Исполняющий обязанности государственного секретаря Эдвард Стеттиниус телеграфировал в ответ сообщение, в котором говорилось об «искреннем одобрении правительством США гуманитарной деятельности шведского правительства, а также о должной оценке, которую получили в американском правительстве храбрость и изобретательность м-ра Валленберга, проявляемые им в порученном деле».
   18 октября нилашистский министр иностранных дел Габор Вайна выступил по радио с декларацией политики его правительства по отношению к евреям: «Наше решение, пусть его и считают жестоким, заслужено поведением евреев в прошлом и в настоящем». О евреях, пользующихся зашитой церкви и иностранных государств, в декларации говорилось следующее: «Я не признаю истинности обращения евреев в римско-католическую или лютеранскую веру, — заявлял Вайна. — Я не признаю никакие документы, предоставляющие им защиту любого рода, или иностранные паспорта, которые евреи венгерского подданства получают от иностранных лиц или организаций… Пусть ни одно лицо еврейской расы не думает, что при помощи иноземцев оно может обойти законные меры, предпринимаемые в отношении его венгерским правительством».

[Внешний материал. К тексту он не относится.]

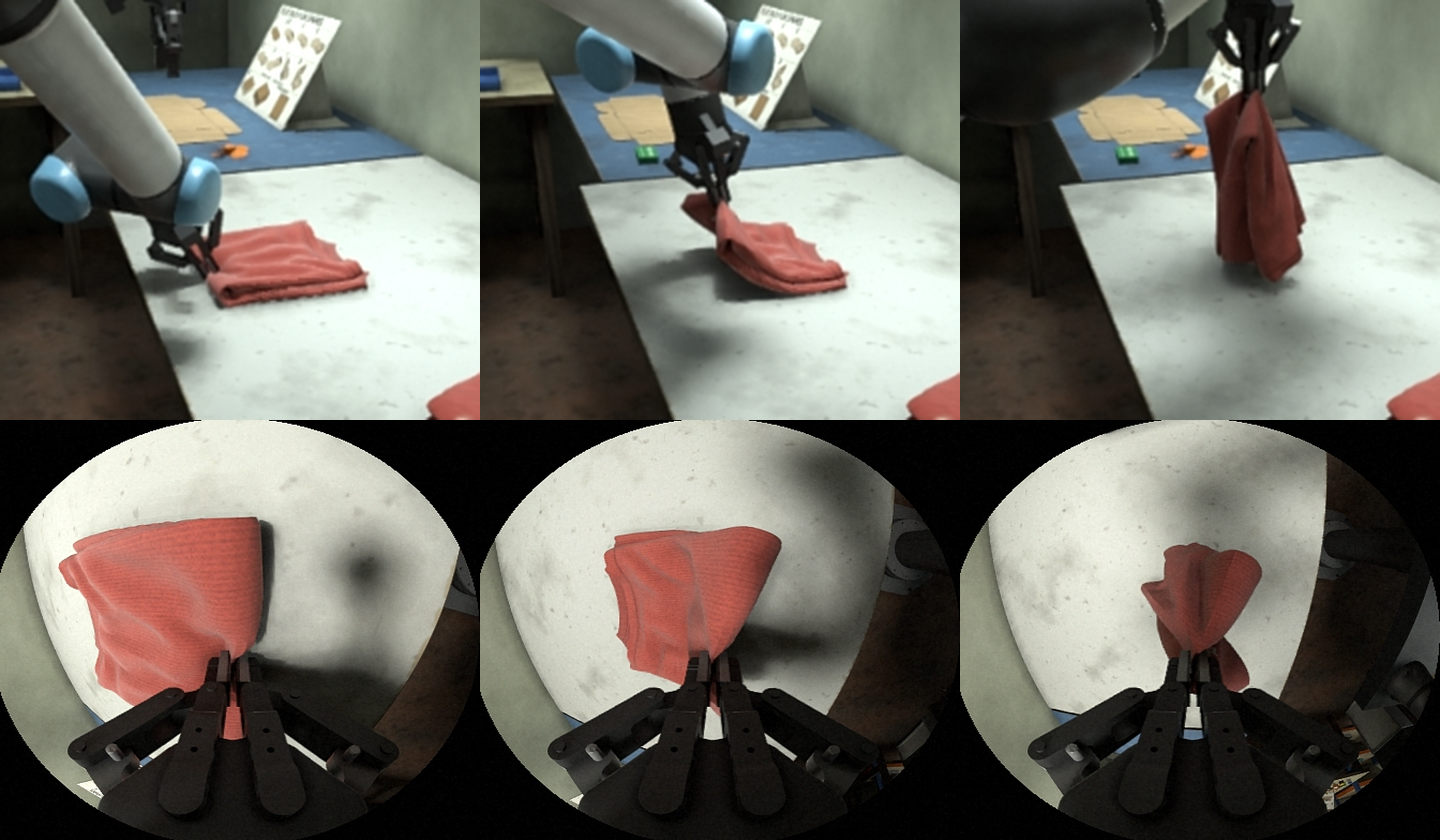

   Валленберг не стал дожидаться совещания с представителями иностранных миссий. Положение требовало не нот протеста, а незамедлительных действий. И он решил действовать через новоназначенного министра иностранных дел Венгрии барона Габора Кеменя. Последний не представлял себе своего появления в публичных местах или даже на приемах в честь иностранных послов иначе, чем в сапогах для верховой езды и с пистолетом за поясом. Слова о гуманном отношении к людям любой национальности для такого человека не значили ничего. Тем не менее оставалось еще три фактора, которые в переговорах с ним Валленберг мог использовать: первый — это желание нового режима, по-видимому не менее сильное, чем у предшествующего, добиться международного признания; второй — личное соперничество Кеменя с Вайной и третий — жена Кеменя. Валленберг уже встречался с баронессой на одном из многих вечеров или дипломатических приемов, которые посещал с целью приобретения влиятельных и полезных знакомств. В лице красивой и живой Элизабет Кемень он нашел исключительно ценного союзника. Происходившая из аристократической австрийской семьи и получившая образование в Тироле, спорной области между Австрией и Италией, она приехала в Будапешт в 1942 году в качестве невесты известного франта барона Кеменя. Теперь она была беременна их первым ребенком.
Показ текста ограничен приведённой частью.